Jakiś czas temu otrzymałam od hurtowni kosmetycznej Uradka maskę czekoladową do włosów. Nie wiem czemu nie zwróciłam wcześniej na nią uwagi, raczej nie przejdę obojętnie obok niczego co jest związane ze słodyczami - nawet jeśli to tylko kosmetyk, którego nie zjem. :)

Zapraszam na recenzję!





Produkt otrzymałam w plastikowym słoiczku o pojemności 275 ml (w sprzedaży jest również o pojemności 1000 ml i czekoladowy szampon). Etykieta prosta, zawierająca wszystkie niezbędne informacje.
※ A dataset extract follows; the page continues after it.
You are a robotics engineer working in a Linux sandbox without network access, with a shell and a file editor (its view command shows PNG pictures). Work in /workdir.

Opakowanie jest wygodne do użytku, przezroczystość pozwala nie kontrolowanie ilości zużytego kosmetyku.

Na stronie sklepu Uradka możemy przeczytać, że maska dogłębnie regeneruje włosy zniszczone i łamiące się. Dzięki aktywnym składnikom włosy pozostają jedwabiście lśniące i miłe w dotyku.

Lubię takie zapewnienia, ciągle szukam dla swoich włosów kosmetyków, które je odżywią i zapewnią im miękkość.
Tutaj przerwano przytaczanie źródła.